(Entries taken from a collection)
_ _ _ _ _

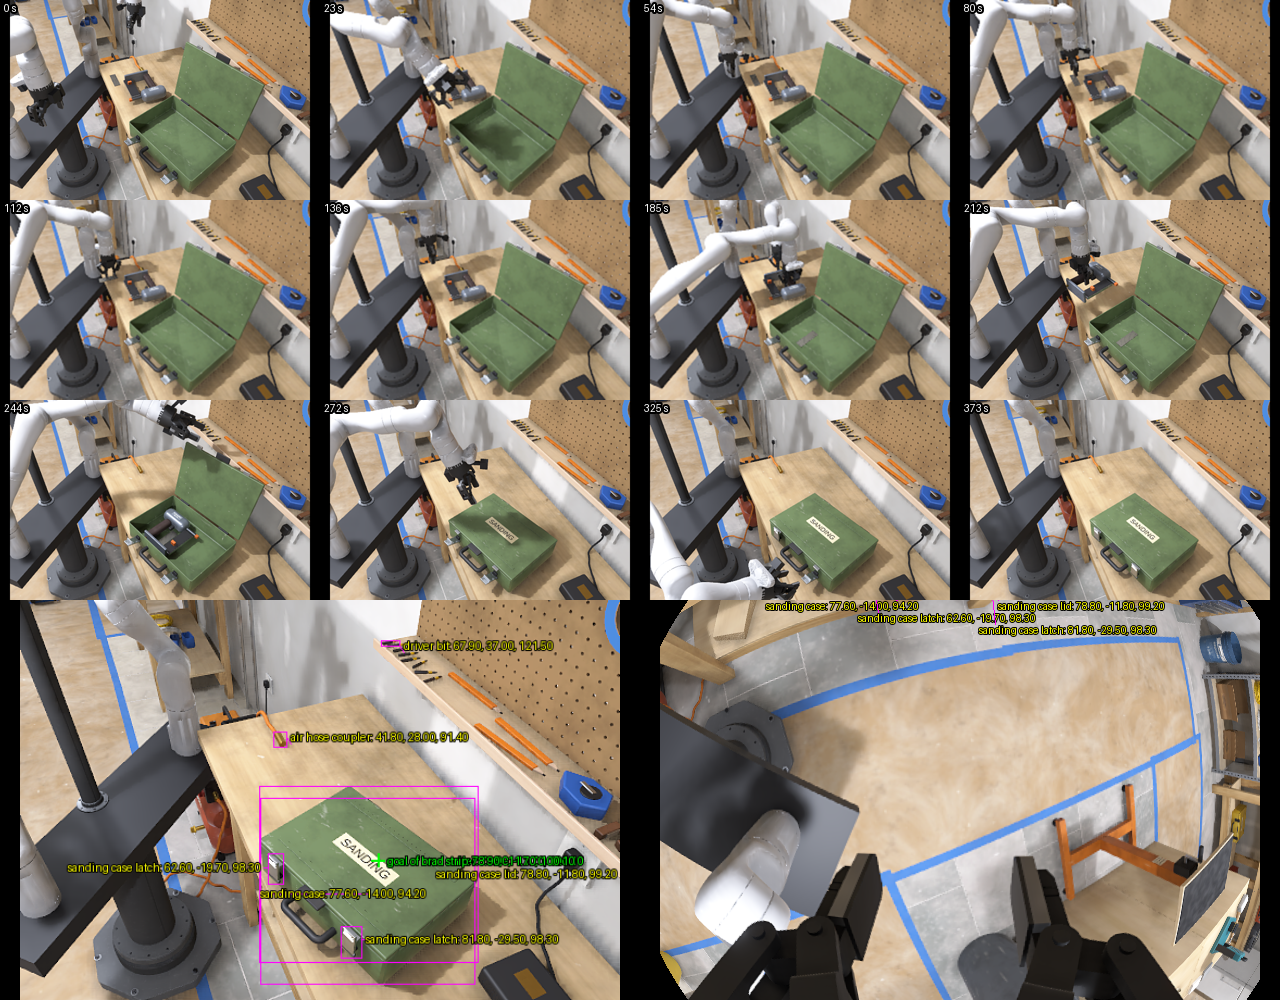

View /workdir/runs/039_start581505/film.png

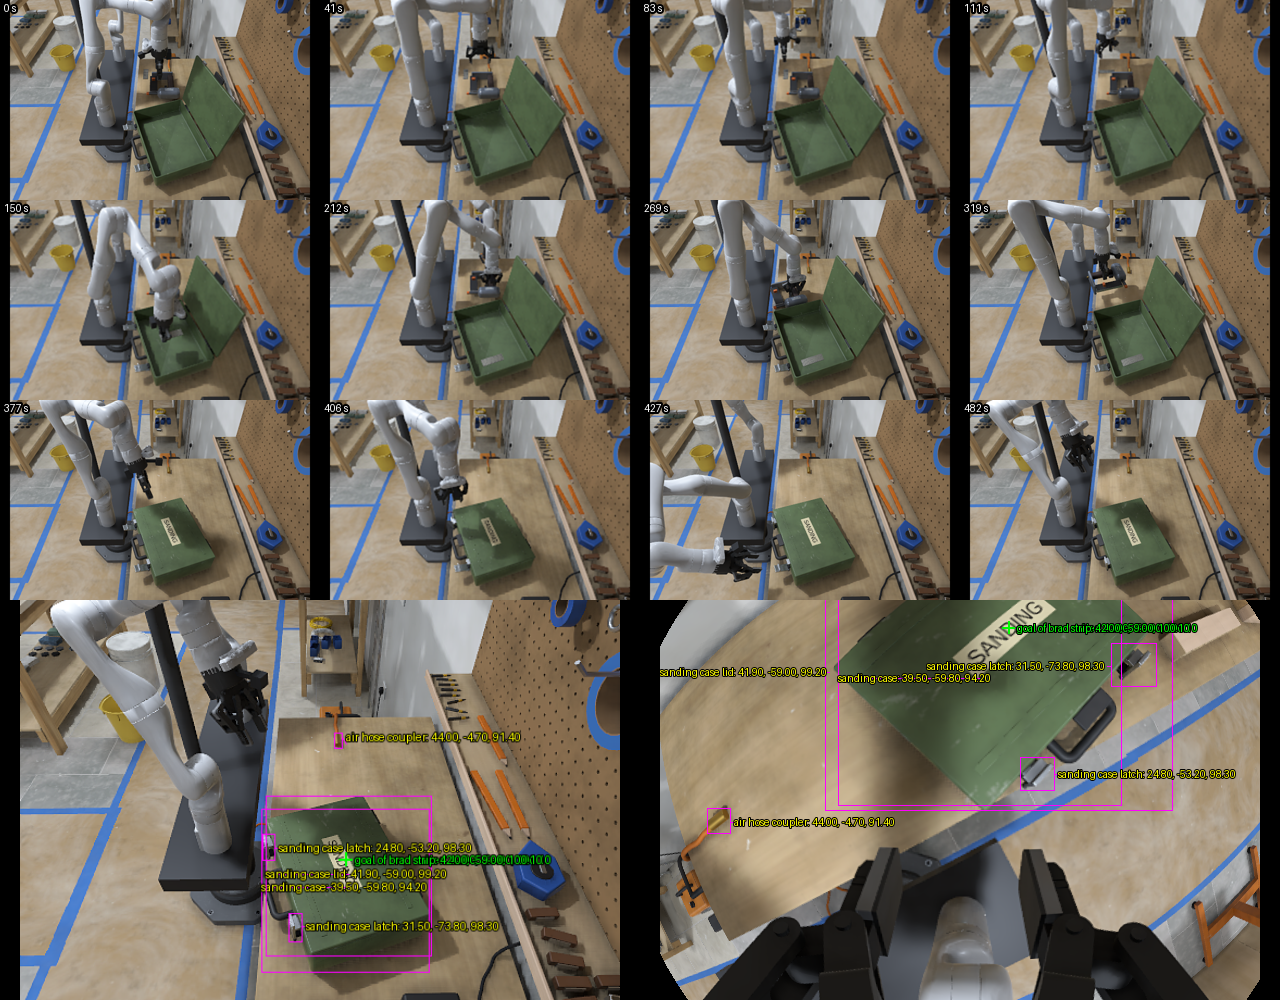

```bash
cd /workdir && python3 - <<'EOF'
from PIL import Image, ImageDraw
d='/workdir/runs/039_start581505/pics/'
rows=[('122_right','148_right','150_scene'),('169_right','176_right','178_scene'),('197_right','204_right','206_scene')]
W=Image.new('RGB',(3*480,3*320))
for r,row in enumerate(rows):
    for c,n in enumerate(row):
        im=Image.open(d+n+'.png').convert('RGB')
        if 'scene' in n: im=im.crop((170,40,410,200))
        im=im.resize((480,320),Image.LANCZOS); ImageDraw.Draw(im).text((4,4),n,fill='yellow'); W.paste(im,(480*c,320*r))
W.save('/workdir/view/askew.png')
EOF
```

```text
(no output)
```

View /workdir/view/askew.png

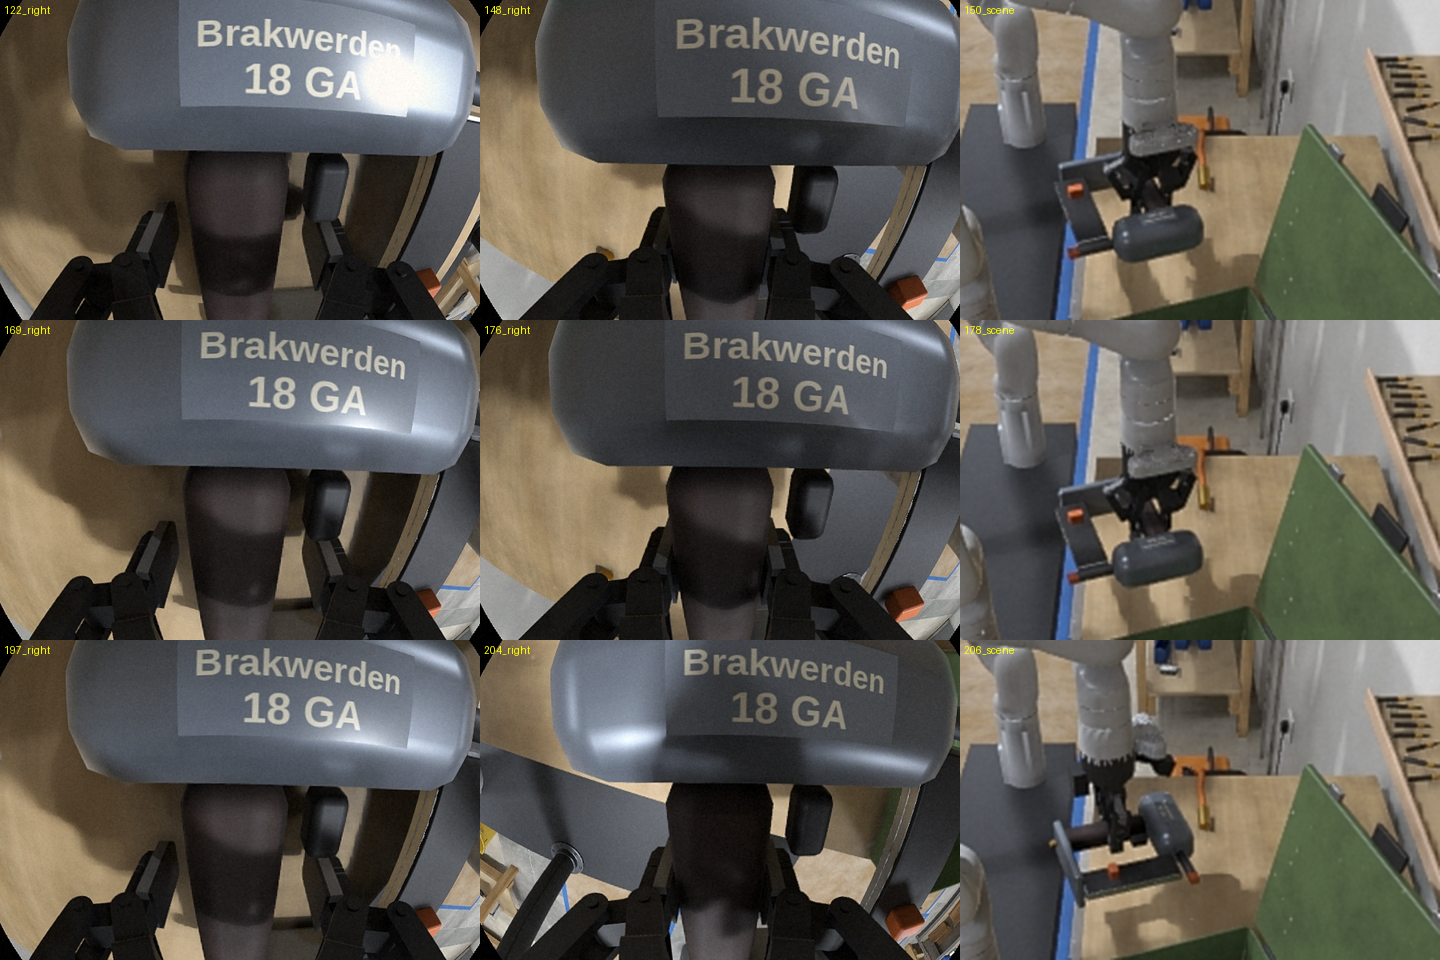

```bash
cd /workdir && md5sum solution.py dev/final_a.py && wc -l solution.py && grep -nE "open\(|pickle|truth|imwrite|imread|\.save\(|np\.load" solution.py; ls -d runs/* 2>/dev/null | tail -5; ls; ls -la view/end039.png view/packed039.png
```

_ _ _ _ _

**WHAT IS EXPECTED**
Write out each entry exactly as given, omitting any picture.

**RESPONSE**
View /workdir/runs/039_start581505/film.png


```bash
cd /workdir && python3 - <<'EOF'
from PIL import Image, ImageDraw
d='/workdir/runs/039_start581505/pics/'
rows=[('122_right','148_right','150_scene'),('169_right','176_right','178_scene'),('197_right','204_right','206_scene')]
W=Image.new('RGB',(3*480,3*320))
for r,row in enumerate(rows):
    for c,n in enumerate(row):
        im=Image.open(d+n+'.png').convert('RGB')
        if 'scene' in n: im=im.crop((170,40,410,200))
        im=im.resize((480,320),Image.LANCZOS); ImageDraw.Draw(im).text((4,4),n,fill='yellow'); W.paste(im,(480*c,320*r))
W.save('/workdir/view/askew.png')
EOF
```

```text
(no output)
```

View /workdir/view/askew.png


```bash
cd /workdir && md5sum solution.py dev/final_a.py && wc -l solution.py && grep -nE "open\(|pickle|truth|imwrite|imread|\.save\(|np\.load" solution.py; ls -d runs/* 2>/dev/null | tail -5; ls; ls -la view/end039.png view/packed039.png
```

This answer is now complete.